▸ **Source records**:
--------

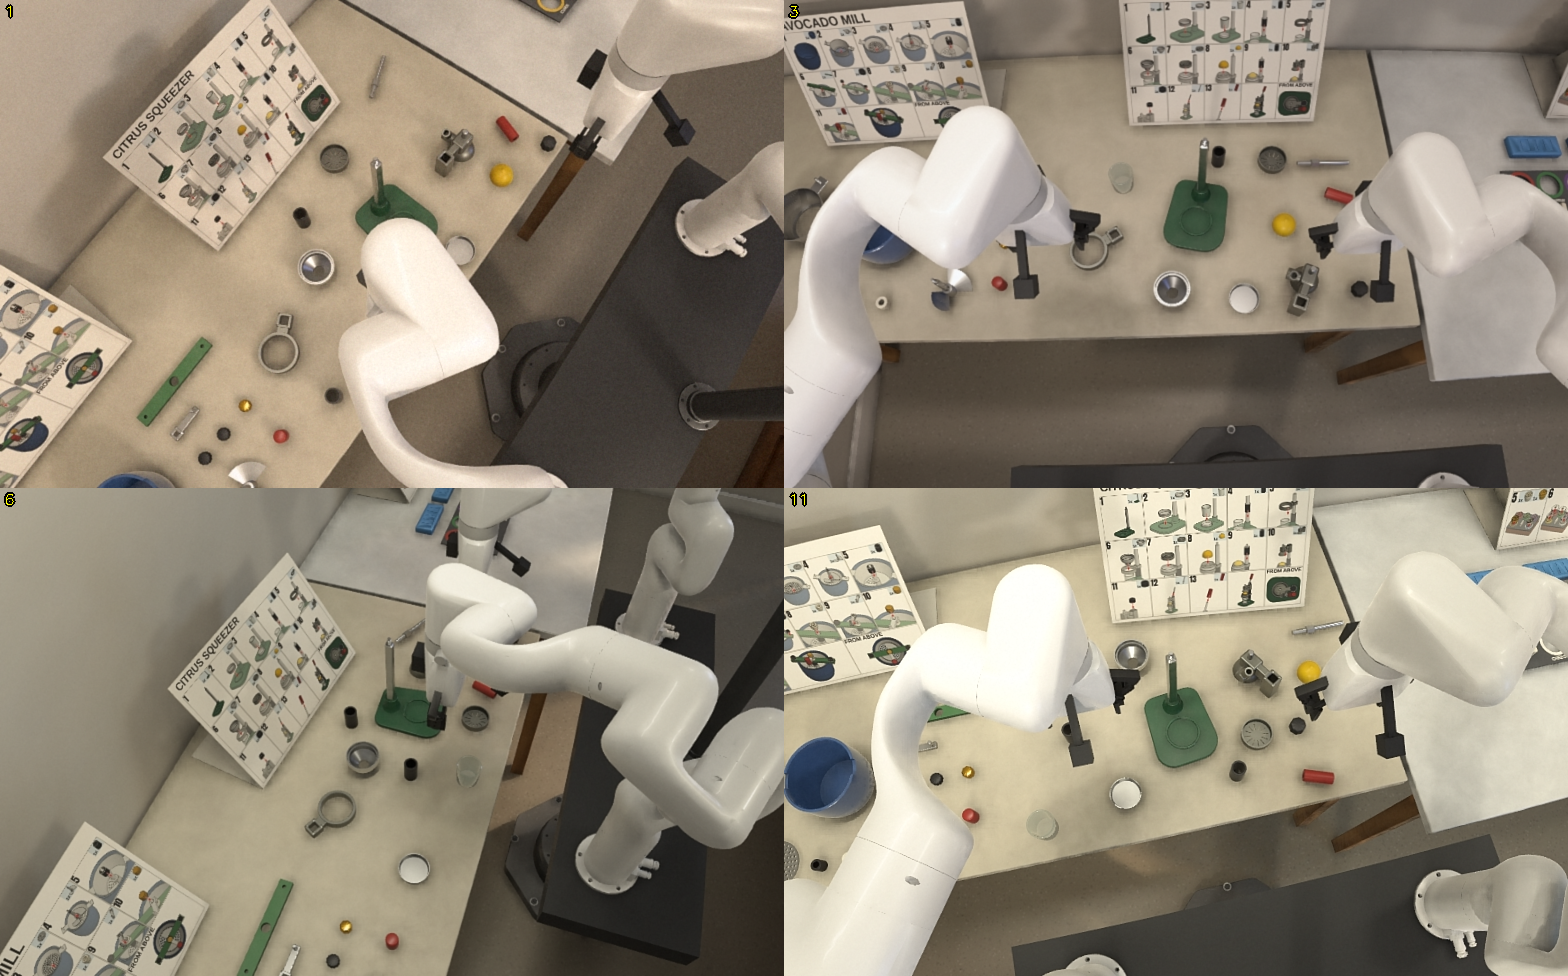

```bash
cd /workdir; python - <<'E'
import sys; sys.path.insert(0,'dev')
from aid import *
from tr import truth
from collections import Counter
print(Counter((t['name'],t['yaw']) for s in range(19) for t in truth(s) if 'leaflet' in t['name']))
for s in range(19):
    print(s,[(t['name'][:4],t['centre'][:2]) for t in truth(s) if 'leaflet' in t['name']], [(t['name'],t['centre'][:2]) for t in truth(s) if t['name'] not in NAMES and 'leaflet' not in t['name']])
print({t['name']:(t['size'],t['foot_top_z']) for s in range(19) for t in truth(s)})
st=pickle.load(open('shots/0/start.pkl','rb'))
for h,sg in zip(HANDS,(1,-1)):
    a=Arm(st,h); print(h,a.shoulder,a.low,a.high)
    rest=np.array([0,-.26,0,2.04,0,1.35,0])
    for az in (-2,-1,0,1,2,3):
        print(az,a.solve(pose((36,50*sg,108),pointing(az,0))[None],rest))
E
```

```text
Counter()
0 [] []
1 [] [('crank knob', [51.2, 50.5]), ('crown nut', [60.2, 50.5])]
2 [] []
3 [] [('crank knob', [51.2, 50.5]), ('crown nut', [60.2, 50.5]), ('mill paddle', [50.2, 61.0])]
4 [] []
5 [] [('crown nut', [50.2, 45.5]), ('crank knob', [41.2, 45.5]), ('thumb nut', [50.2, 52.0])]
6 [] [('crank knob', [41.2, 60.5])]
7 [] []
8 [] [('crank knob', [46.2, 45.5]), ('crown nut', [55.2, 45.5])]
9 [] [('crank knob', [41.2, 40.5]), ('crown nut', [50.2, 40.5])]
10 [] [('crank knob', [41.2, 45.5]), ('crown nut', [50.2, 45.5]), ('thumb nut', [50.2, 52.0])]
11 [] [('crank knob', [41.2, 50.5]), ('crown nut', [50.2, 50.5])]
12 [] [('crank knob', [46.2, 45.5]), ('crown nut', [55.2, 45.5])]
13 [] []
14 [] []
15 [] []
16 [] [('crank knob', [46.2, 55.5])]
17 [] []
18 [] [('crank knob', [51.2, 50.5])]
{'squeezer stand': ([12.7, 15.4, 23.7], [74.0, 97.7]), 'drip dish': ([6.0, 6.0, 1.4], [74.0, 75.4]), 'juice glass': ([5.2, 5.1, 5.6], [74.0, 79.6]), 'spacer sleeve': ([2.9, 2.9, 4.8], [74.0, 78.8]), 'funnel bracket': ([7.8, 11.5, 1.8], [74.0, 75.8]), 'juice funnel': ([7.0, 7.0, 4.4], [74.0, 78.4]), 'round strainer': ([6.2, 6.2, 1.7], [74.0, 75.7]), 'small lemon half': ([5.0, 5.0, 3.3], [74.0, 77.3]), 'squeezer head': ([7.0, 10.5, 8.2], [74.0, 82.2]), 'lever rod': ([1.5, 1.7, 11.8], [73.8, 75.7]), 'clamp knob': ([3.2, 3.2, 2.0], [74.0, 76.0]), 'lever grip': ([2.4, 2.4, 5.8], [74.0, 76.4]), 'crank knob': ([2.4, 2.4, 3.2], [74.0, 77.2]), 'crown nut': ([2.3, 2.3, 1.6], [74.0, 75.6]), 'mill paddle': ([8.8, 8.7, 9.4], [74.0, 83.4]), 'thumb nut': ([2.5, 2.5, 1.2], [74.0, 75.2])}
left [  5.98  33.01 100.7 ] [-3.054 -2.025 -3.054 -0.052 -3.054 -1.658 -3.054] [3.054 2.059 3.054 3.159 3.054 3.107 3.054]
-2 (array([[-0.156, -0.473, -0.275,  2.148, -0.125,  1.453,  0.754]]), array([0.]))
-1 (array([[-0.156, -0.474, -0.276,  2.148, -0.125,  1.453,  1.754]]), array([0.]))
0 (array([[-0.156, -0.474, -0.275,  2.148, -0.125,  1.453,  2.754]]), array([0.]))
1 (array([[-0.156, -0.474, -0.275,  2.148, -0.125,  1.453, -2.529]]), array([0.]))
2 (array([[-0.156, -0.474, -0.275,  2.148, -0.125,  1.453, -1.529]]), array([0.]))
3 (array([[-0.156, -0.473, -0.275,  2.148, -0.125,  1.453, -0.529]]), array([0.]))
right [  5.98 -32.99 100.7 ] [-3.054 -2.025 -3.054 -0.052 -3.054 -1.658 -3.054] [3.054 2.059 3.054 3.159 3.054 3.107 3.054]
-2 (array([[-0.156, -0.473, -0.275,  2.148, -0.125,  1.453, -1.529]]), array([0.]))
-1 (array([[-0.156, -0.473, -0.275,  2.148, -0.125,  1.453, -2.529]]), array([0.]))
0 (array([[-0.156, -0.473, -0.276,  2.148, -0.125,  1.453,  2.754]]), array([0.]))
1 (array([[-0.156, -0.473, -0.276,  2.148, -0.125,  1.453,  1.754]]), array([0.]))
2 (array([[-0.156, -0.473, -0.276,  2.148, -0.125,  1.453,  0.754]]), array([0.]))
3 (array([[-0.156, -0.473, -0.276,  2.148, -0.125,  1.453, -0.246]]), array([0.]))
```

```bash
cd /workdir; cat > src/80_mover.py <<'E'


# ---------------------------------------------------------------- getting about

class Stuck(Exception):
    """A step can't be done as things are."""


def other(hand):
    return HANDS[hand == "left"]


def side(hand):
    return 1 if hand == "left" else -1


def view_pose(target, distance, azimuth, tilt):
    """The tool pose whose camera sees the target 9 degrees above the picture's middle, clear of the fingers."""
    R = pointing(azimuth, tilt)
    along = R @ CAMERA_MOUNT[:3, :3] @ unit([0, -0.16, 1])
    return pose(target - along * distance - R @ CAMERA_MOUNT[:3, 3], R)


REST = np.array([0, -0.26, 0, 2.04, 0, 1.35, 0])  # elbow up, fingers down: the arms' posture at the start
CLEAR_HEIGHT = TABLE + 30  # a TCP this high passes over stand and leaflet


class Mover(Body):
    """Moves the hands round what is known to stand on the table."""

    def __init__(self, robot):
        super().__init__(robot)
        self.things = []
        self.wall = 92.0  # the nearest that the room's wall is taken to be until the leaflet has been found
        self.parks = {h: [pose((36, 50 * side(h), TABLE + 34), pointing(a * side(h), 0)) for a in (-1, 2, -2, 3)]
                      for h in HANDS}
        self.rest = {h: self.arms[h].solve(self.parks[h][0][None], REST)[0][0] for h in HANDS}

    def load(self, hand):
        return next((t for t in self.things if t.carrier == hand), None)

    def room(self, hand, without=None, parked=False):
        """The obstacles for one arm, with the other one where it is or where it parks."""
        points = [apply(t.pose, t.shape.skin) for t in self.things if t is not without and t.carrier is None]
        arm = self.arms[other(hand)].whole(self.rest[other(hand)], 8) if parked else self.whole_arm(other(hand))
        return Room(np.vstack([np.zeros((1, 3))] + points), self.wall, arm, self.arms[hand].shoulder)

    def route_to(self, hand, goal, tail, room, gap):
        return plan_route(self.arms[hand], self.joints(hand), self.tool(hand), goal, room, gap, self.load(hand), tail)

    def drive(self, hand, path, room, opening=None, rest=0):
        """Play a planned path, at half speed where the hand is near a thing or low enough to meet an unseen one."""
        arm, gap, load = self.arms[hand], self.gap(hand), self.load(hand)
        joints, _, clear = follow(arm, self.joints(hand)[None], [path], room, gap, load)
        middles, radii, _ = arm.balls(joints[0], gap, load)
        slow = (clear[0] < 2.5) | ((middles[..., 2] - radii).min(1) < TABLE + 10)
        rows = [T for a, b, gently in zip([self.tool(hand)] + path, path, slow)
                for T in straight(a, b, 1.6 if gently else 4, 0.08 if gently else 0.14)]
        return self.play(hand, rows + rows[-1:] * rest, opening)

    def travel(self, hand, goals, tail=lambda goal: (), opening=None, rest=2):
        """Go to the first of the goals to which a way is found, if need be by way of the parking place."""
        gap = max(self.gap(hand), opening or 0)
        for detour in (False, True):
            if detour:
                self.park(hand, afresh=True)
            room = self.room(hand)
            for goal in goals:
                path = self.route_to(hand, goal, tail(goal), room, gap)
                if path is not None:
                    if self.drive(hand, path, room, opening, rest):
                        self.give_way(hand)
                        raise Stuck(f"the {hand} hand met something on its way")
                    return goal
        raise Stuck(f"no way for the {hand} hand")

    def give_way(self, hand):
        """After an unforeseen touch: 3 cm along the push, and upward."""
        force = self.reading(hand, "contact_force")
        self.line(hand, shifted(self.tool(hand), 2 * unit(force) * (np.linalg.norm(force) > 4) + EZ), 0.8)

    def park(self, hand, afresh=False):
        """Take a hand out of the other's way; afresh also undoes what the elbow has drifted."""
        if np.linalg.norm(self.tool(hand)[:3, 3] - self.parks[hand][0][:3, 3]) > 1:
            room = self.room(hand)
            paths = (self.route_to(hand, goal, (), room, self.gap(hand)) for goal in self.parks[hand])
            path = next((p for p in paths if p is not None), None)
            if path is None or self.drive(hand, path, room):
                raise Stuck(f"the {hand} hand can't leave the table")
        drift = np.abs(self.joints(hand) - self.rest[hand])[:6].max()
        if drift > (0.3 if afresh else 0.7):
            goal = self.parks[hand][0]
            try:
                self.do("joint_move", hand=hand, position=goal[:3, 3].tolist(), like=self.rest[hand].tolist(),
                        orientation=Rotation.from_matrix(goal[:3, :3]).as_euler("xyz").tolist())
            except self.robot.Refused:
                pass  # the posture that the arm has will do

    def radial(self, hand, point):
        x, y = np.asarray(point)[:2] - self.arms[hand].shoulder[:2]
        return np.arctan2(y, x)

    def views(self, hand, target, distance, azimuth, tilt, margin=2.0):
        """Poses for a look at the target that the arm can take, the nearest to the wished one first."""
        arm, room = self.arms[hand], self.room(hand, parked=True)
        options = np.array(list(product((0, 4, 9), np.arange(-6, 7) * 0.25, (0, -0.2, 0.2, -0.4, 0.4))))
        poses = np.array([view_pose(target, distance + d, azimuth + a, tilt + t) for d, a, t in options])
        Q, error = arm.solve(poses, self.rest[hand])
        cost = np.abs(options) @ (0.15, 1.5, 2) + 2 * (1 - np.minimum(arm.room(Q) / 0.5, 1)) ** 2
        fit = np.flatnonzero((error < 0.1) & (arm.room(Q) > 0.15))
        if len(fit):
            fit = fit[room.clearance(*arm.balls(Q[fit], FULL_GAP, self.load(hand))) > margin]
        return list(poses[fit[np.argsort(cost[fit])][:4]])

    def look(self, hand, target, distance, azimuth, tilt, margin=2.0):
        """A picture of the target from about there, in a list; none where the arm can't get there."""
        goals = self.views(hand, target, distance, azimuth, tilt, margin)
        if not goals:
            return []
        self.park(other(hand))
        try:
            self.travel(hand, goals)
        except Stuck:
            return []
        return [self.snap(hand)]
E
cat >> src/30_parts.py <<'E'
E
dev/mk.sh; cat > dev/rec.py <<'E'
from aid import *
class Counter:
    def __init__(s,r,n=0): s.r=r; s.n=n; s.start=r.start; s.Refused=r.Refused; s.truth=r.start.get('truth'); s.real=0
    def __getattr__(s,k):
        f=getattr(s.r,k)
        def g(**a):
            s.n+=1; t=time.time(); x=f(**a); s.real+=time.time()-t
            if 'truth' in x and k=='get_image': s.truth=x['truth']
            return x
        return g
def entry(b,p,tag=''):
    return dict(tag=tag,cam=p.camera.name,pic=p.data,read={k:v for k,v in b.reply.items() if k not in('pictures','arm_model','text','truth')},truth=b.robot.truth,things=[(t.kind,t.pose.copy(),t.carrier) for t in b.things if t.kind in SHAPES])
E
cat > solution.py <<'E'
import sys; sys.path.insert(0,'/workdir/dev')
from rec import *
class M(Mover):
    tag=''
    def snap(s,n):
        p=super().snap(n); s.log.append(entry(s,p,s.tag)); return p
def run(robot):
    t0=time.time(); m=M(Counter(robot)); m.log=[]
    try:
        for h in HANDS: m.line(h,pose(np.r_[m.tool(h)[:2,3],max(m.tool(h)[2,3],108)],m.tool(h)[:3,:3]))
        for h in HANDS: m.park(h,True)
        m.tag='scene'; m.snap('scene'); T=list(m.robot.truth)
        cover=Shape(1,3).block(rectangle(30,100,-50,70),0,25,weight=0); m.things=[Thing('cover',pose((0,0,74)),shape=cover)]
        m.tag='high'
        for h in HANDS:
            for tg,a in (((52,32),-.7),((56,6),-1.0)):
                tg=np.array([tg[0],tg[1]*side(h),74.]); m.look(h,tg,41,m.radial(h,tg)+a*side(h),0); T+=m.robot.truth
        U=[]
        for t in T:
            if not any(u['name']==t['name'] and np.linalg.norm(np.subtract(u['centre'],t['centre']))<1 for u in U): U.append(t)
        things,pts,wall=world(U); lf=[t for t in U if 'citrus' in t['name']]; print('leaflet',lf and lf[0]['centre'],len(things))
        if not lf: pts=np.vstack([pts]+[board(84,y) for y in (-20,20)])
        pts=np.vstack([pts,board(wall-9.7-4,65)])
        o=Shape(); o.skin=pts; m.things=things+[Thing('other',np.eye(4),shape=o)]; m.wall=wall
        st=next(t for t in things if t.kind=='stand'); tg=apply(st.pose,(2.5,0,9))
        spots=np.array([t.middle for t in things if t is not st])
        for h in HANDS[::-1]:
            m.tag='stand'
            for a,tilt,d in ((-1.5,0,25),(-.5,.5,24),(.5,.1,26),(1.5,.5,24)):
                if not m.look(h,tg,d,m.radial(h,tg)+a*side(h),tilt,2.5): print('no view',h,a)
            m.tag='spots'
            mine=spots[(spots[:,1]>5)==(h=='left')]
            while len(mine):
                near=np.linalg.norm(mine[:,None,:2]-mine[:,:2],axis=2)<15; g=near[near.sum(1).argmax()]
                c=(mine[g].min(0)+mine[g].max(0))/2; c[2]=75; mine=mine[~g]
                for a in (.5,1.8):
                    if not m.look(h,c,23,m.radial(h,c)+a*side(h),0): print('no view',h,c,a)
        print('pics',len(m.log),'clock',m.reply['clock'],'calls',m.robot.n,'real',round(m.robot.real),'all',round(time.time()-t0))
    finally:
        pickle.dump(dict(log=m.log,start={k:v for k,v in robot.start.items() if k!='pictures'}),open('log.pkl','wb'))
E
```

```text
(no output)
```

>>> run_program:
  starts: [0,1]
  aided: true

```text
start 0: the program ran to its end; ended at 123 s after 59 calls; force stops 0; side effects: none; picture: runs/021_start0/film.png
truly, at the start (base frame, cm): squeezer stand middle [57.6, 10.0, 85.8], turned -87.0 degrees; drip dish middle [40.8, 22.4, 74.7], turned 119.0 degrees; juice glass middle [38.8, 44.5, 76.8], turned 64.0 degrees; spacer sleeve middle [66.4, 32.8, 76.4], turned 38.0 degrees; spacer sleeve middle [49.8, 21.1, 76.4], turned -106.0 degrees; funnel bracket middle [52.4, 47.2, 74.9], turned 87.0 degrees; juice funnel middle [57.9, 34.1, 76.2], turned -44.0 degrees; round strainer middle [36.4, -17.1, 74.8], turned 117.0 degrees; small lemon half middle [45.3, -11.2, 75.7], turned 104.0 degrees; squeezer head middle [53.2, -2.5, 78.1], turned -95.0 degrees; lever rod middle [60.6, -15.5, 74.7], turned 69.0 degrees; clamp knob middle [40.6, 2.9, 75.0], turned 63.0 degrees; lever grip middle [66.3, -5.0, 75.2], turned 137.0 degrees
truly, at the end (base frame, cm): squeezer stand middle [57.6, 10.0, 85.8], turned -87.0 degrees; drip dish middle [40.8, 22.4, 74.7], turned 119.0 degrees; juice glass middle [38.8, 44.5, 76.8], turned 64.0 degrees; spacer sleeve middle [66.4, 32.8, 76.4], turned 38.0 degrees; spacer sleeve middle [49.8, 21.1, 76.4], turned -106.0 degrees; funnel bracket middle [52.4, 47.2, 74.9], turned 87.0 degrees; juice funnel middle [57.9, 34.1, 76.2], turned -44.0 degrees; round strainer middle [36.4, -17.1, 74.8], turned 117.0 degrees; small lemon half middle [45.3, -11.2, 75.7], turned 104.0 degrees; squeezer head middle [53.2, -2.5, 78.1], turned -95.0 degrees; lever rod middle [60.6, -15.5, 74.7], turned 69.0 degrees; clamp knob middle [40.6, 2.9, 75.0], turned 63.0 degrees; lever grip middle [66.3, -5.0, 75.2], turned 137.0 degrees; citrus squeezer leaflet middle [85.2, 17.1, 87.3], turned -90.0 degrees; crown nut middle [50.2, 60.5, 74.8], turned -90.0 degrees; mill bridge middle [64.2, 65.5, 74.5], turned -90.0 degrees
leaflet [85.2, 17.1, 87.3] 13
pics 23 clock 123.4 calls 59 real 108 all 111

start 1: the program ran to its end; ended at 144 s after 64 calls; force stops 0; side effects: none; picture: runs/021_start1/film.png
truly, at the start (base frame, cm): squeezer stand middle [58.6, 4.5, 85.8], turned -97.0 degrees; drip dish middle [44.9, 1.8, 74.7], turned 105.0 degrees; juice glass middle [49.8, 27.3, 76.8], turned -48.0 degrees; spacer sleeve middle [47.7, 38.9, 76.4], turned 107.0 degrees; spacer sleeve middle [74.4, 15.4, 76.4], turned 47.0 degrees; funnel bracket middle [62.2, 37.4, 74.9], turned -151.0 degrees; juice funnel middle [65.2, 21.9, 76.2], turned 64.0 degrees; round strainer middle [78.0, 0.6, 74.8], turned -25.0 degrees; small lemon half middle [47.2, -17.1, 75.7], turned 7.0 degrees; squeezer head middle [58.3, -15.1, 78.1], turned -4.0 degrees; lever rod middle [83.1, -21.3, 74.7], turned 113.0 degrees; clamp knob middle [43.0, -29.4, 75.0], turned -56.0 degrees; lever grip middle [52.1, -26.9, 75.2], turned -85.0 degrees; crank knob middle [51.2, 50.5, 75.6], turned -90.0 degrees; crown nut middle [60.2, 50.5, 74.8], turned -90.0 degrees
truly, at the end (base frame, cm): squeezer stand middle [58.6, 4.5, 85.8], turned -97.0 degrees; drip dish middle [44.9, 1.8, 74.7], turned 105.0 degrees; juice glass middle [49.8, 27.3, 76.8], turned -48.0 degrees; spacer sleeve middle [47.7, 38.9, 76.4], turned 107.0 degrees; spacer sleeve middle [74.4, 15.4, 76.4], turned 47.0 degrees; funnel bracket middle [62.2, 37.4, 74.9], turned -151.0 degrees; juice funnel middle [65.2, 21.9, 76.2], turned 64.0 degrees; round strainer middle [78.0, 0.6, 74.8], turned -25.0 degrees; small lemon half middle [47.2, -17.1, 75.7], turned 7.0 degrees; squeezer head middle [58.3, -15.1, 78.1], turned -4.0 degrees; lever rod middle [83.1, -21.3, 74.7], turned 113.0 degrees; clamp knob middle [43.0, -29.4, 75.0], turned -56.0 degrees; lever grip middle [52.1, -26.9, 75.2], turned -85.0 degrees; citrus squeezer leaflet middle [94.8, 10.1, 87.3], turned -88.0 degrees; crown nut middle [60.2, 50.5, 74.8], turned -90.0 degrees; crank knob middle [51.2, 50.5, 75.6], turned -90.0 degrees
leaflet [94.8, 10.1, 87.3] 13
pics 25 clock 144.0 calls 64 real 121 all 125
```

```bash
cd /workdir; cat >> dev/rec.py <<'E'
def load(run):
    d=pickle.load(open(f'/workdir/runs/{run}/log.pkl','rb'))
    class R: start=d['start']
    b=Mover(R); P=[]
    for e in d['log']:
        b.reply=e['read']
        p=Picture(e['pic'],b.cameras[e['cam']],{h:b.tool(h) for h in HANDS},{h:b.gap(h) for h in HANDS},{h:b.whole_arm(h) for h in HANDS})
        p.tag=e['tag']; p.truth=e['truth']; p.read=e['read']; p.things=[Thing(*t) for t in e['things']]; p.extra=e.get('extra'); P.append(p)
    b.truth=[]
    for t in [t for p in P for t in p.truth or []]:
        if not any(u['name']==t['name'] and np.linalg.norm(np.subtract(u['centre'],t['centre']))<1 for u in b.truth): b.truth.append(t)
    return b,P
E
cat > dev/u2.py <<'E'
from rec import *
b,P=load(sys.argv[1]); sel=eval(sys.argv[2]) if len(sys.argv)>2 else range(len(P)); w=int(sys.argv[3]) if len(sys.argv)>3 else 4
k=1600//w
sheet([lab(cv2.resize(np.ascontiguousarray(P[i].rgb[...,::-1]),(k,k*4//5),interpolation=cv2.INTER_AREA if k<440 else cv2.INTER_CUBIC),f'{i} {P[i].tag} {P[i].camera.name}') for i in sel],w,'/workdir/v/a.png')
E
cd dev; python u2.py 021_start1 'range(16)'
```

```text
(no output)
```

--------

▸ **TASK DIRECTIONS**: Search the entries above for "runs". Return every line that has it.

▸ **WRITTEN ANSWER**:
start 0: the program ran to its end; ended at 123 s after 59 calls; force stops 0; side effects: none; picture: runs/021_start0/film.png
start 1: the program ran to its end; ended at 144 s after 64 calls; force stops 0; side effects: none; picture: runs/021_start1/film.png
    d=pickle.load(open(f'/workdir/runs/{run}/log.pkl','rb'))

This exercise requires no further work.